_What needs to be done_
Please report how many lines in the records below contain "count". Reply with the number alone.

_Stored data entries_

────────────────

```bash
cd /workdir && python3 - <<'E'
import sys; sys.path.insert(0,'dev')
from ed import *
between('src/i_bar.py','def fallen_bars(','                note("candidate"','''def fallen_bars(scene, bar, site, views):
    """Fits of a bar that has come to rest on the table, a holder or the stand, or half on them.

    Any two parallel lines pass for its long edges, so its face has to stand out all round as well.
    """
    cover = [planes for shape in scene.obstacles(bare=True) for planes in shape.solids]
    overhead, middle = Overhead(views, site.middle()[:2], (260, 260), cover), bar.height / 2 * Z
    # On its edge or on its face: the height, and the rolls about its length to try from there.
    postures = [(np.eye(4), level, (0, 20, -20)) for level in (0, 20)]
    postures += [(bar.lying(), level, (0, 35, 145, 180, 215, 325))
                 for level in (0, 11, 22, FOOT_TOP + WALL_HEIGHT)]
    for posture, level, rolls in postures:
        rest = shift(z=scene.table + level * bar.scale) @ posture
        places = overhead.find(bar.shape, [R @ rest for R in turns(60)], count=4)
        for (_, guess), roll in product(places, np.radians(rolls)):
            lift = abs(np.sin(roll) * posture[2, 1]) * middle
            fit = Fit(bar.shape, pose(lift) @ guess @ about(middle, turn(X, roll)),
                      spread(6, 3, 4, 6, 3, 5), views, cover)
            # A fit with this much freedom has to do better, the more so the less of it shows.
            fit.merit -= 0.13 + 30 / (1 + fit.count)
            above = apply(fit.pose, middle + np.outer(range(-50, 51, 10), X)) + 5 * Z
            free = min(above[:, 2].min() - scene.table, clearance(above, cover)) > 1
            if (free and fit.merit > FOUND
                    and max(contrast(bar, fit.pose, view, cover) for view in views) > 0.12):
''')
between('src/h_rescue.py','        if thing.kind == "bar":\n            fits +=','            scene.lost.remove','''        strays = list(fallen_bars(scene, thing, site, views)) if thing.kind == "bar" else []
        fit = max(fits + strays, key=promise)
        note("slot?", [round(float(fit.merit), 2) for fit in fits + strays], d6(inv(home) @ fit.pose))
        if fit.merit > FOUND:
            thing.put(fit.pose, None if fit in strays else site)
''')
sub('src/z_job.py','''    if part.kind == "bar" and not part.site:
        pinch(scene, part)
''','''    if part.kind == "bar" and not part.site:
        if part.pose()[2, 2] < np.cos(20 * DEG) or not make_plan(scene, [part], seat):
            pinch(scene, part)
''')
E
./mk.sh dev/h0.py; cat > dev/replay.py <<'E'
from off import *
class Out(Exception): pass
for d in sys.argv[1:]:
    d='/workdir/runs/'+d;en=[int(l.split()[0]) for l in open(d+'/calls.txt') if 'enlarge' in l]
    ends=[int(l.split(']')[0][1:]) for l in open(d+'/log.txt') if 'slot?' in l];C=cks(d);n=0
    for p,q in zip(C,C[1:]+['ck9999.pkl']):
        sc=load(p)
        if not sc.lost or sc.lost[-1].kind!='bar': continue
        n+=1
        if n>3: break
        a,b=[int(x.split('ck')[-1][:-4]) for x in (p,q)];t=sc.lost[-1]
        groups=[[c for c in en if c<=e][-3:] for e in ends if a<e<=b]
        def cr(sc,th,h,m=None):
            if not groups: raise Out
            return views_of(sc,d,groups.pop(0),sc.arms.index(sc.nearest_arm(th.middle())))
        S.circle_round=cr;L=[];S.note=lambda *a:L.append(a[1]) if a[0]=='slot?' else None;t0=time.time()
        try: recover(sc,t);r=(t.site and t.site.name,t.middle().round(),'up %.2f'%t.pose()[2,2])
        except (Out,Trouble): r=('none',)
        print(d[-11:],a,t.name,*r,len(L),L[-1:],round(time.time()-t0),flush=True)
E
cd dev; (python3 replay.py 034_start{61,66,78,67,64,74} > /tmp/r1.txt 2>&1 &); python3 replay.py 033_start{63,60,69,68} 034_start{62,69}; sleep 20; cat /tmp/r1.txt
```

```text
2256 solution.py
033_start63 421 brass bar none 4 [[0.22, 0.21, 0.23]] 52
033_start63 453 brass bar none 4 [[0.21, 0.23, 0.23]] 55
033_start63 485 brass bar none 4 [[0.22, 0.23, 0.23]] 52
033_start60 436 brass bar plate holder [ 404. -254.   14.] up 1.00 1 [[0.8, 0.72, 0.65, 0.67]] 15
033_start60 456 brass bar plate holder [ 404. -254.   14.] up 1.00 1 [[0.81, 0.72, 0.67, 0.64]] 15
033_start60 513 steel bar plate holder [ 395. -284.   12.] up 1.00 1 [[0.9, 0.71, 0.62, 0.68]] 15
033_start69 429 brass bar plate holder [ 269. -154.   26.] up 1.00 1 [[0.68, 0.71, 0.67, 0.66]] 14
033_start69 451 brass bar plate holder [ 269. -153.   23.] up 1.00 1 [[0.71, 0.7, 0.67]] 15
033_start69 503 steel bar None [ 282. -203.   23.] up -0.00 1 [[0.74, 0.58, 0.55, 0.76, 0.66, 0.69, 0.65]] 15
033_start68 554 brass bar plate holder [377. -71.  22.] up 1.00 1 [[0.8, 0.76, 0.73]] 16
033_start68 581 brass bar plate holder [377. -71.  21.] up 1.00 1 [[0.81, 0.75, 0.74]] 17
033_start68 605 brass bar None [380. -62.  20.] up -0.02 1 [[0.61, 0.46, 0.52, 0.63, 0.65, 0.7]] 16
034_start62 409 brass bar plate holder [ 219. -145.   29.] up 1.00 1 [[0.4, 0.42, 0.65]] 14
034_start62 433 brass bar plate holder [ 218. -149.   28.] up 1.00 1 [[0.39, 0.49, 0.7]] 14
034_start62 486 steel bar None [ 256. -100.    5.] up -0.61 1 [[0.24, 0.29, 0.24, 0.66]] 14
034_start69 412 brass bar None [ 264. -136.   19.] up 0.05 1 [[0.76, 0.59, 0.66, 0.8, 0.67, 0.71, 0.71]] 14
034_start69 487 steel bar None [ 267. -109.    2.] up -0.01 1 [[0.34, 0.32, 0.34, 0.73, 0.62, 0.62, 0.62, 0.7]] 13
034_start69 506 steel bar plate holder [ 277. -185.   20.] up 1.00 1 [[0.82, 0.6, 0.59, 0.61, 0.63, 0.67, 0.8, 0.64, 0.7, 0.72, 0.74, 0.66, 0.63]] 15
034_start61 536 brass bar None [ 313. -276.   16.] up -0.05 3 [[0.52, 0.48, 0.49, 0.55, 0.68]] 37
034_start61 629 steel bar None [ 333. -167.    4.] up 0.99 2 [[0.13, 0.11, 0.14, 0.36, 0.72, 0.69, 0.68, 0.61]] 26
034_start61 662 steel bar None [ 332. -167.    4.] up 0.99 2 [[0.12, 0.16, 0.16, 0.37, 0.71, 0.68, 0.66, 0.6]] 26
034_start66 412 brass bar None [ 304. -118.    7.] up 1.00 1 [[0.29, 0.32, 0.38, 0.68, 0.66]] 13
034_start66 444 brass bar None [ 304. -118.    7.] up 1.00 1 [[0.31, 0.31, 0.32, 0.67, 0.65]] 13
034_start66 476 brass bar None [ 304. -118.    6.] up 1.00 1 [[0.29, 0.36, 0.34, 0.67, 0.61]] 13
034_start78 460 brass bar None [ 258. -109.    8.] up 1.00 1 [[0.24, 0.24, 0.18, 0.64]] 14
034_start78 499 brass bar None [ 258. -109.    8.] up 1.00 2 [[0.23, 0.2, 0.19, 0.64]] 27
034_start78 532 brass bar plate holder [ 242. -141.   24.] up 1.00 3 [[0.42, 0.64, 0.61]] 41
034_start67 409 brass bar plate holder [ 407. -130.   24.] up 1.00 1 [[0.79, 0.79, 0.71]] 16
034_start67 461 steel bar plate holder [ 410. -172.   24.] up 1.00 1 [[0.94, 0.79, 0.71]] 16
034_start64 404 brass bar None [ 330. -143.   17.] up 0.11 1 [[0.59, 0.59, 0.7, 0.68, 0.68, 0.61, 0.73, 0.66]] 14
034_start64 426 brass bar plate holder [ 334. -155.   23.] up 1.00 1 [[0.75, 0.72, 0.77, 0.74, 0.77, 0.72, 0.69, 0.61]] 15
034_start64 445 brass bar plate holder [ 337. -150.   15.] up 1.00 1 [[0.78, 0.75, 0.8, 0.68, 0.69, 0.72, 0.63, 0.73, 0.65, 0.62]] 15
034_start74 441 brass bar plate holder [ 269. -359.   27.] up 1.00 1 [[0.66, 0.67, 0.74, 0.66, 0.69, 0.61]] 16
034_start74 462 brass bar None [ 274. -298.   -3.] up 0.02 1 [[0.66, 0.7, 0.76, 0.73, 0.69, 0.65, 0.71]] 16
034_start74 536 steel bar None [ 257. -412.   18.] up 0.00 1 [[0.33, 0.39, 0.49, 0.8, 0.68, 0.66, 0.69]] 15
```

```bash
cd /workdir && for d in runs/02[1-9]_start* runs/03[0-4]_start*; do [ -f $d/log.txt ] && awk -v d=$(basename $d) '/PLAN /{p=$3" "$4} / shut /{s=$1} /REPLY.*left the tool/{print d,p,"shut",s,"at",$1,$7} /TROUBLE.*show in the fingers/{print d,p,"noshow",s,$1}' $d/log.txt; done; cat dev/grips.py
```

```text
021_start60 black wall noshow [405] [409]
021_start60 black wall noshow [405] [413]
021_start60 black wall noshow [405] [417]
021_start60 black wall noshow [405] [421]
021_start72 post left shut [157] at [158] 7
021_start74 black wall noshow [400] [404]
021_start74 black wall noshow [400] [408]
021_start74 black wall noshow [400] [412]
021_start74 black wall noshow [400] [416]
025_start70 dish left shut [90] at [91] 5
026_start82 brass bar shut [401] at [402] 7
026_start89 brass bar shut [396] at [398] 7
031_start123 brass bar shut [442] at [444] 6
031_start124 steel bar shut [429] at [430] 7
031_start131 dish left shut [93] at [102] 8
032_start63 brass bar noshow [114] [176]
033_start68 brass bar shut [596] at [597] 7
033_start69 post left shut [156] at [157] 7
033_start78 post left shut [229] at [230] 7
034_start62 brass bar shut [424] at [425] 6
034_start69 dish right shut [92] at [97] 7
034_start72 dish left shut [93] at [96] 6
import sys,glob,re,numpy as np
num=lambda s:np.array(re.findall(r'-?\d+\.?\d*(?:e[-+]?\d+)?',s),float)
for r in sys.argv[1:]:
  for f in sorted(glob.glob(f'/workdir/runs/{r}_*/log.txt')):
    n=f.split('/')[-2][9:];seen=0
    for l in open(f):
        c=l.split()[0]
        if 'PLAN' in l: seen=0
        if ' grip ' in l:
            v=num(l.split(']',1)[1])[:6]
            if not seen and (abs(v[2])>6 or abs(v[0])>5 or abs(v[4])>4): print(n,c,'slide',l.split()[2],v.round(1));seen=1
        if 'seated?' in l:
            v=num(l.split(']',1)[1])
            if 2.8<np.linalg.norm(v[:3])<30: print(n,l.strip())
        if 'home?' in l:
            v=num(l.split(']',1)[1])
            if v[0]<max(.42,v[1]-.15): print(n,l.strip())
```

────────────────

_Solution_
2